Efficacy Comparison of Xalatan and Azopt on POAG and OH
Status:
Unknown status
Trial end date:
2010-12-01
Target enrollment:
Participant gender:
Summary
Prostaglandin analogs (PGAs) represent a new class of active ocular hypotensive agents and
possess a unique mechanism of action. Many studies suggested that 0.005% Latanoprost was more
effective and safer than other anti-glaucoma medications, such as beta-blockers. It has also
been found to be more effective than other class of anti-glaucoma medications such as
carbonic anhydrase inhibitors and alpha agonists. However data on such comparison is lacking
in Chinese patients. So it is necessary to increase China experience and get clinical data
from China. Besides latanoprost, brinzolamide is known as one of the other ocular hypotensive
agents with less systemic adverse effects, therefore it is selected as the controlled
medication of this study. The administration phase will be 4 weeks because it is long enough
to compare both efficacy and safety of the study drugs and accounting for following-up
conditions in China, it will be easier for the investigators to get enough subjects in a
limited stage if the observation time is shorter.

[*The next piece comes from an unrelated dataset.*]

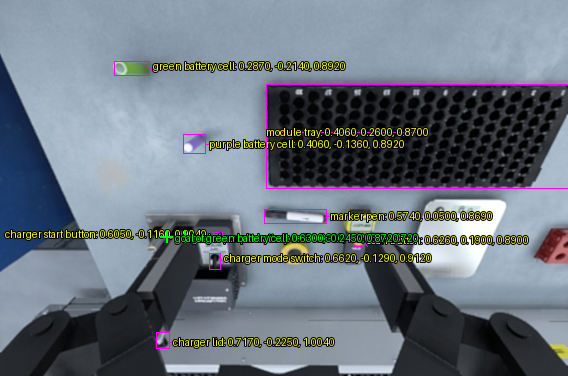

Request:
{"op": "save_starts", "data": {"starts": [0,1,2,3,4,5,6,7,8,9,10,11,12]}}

Before treatment with the study drugs, any previous glaucoma drugs will be washed out. The
minimum washout periods are 5 days for cholinergic agonists, 1 week for adrenergic agonists,
3 weeks for adrenergic β receptor blockers and 4 weeks for PGAS. After washout, the patients
will be randomised send to two parallel study groups: one group will receive latanoprost
0.005% once daily in the evening, the other group receive 1.0% Brinzolamide twice daily.
Randomization will be obtained using a list of random numbers .During the study there will be
four visits: screening, baseline, 2 weeks, and 4 weeks of treatment. The IOP will be measured
with a Goldmann tonometer at 8 am for each visit. The tonometry will be performed before the
administration of the dose of the day in patients treated with Brinzolamide. Three separate
measurements will be taken for each eye and the mean of the three measurements will be used
in the statistical analysis. Best corrected visual acuity and refraction will be determined
and a slit lamp examination, ophthalmoscopy will be performed at all visits.